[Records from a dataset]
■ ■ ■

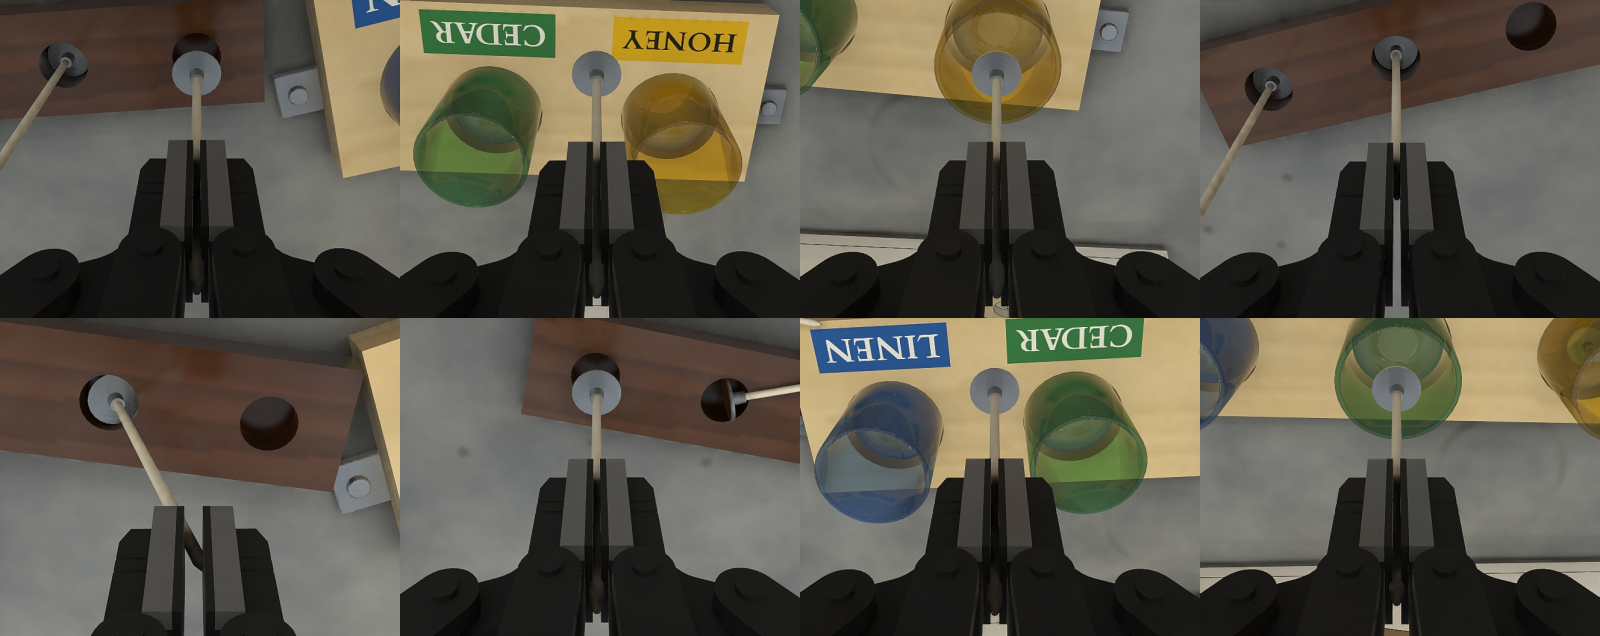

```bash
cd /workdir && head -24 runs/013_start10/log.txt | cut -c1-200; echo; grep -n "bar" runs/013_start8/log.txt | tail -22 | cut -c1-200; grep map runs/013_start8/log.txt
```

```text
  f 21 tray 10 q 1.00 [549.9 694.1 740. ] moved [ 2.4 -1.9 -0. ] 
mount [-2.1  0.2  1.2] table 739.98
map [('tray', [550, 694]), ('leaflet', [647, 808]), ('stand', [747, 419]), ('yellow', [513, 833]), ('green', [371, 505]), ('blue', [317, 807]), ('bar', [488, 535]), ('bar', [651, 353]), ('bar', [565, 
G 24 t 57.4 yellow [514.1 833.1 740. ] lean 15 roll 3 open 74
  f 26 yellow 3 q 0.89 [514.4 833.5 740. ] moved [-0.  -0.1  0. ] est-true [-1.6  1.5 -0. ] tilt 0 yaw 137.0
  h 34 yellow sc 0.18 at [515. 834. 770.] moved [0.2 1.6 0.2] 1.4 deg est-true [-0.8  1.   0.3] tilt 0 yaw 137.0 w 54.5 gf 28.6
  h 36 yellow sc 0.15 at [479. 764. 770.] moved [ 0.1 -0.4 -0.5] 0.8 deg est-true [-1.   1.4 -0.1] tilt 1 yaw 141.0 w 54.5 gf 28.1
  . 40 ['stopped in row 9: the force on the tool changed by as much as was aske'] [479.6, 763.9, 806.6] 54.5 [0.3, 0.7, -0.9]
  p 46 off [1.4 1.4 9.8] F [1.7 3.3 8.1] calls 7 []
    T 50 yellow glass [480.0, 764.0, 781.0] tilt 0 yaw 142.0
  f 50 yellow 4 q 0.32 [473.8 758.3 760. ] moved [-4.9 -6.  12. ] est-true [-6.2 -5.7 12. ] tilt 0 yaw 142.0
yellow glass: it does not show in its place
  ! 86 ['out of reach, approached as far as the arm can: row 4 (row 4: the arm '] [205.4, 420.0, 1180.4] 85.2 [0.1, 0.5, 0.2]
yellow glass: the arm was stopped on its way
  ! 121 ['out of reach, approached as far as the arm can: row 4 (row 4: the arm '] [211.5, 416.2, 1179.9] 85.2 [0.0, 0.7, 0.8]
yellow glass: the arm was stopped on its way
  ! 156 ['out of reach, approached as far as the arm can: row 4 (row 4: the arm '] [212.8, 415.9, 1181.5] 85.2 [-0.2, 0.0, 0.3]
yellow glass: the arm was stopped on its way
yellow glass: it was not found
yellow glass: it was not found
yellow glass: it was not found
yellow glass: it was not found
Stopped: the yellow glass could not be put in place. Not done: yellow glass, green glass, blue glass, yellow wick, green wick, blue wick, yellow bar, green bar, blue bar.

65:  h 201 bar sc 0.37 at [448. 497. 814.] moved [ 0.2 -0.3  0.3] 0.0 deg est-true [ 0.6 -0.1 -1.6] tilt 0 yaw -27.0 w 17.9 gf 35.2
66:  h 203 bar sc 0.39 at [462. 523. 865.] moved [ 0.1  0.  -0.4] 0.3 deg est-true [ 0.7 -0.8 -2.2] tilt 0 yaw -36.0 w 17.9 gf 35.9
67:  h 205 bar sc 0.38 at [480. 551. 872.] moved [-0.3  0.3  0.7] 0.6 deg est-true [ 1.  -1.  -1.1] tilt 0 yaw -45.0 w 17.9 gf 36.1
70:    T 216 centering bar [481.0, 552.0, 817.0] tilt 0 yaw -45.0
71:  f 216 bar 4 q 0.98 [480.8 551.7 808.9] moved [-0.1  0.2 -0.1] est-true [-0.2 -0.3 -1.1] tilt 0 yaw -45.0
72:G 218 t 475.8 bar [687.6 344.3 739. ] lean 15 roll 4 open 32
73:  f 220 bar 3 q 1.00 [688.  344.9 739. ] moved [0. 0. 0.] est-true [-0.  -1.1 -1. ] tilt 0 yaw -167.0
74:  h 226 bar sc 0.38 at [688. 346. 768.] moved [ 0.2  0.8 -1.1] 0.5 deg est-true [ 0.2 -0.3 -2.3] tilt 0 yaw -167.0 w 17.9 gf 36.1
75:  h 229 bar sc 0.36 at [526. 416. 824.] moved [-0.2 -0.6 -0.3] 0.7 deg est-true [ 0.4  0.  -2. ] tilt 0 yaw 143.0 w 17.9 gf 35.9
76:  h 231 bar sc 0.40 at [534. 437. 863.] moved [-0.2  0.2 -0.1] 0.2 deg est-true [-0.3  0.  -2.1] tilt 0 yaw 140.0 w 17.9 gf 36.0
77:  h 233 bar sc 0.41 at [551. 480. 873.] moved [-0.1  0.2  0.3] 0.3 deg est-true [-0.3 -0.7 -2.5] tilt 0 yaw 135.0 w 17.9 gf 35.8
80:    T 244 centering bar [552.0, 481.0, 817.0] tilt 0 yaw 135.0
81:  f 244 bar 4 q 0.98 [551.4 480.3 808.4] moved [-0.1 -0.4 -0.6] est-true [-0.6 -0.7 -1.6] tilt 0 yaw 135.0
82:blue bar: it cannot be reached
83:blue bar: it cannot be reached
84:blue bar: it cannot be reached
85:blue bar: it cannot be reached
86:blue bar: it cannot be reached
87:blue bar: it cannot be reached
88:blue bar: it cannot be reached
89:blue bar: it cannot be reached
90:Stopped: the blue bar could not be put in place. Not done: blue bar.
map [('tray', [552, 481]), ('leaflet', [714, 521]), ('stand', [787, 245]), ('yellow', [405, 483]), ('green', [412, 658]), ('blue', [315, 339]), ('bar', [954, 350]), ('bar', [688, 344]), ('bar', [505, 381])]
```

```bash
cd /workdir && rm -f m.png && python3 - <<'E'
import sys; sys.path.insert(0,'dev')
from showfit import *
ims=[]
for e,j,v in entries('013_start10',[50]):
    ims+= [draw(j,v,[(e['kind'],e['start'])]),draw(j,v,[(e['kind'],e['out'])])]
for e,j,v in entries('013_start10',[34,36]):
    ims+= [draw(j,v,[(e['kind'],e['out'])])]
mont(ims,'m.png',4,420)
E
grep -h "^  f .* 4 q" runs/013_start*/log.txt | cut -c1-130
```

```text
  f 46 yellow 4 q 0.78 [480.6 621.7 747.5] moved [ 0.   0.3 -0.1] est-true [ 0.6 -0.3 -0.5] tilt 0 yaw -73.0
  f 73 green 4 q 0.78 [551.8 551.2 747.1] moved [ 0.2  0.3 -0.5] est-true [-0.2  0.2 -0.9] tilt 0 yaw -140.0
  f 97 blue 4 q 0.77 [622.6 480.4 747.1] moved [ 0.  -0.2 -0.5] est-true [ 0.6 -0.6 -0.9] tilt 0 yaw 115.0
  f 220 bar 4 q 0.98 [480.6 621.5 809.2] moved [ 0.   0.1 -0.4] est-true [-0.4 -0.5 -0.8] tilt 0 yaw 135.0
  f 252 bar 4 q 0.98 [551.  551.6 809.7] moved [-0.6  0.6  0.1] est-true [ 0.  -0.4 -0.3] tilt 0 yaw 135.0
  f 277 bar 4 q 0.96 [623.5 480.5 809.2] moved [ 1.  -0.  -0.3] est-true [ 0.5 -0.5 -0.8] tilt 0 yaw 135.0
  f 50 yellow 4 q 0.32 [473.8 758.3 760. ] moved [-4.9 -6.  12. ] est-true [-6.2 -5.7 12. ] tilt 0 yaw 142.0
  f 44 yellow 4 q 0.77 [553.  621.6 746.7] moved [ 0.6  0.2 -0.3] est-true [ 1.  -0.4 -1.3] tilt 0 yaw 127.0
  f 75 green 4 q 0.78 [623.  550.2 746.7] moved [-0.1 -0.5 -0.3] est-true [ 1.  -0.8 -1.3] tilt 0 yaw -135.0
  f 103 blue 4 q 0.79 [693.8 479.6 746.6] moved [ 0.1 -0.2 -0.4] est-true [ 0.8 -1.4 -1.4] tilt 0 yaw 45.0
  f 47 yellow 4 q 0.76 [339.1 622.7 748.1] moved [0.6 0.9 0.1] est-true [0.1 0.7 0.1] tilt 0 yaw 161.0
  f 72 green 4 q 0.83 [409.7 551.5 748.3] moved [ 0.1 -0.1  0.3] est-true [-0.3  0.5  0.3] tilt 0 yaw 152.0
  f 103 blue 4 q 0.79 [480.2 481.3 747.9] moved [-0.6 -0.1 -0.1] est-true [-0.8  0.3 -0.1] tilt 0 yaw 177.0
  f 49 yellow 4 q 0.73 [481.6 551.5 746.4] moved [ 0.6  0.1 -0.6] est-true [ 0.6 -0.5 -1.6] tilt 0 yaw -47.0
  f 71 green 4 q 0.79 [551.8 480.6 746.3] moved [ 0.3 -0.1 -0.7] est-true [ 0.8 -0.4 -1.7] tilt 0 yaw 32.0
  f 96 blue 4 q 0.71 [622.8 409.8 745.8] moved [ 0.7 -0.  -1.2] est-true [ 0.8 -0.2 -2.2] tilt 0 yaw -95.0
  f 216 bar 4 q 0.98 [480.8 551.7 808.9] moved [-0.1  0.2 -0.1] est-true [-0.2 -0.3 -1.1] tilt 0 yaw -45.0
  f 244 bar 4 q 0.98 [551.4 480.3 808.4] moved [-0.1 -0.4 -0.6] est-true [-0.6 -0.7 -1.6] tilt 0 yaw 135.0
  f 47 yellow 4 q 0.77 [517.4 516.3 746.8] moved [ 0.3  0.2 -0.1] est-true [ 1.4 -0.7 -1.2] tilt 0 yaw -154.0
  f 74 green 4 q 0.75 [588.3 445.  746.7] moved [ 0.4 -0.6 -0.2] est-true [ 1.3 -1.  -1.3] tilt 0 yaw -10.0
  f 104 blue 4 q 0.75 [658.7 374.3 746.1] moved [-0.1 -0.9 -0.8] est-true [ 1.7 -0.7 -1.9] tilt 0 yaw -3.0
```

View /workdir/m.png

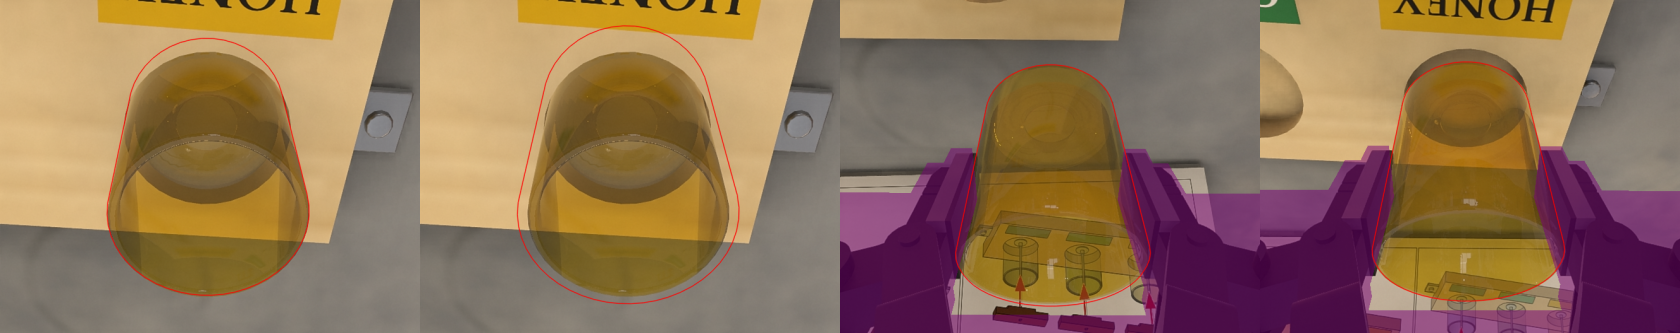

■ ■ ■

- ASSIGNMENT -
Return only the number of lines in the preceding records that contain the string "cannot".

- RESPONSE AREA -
8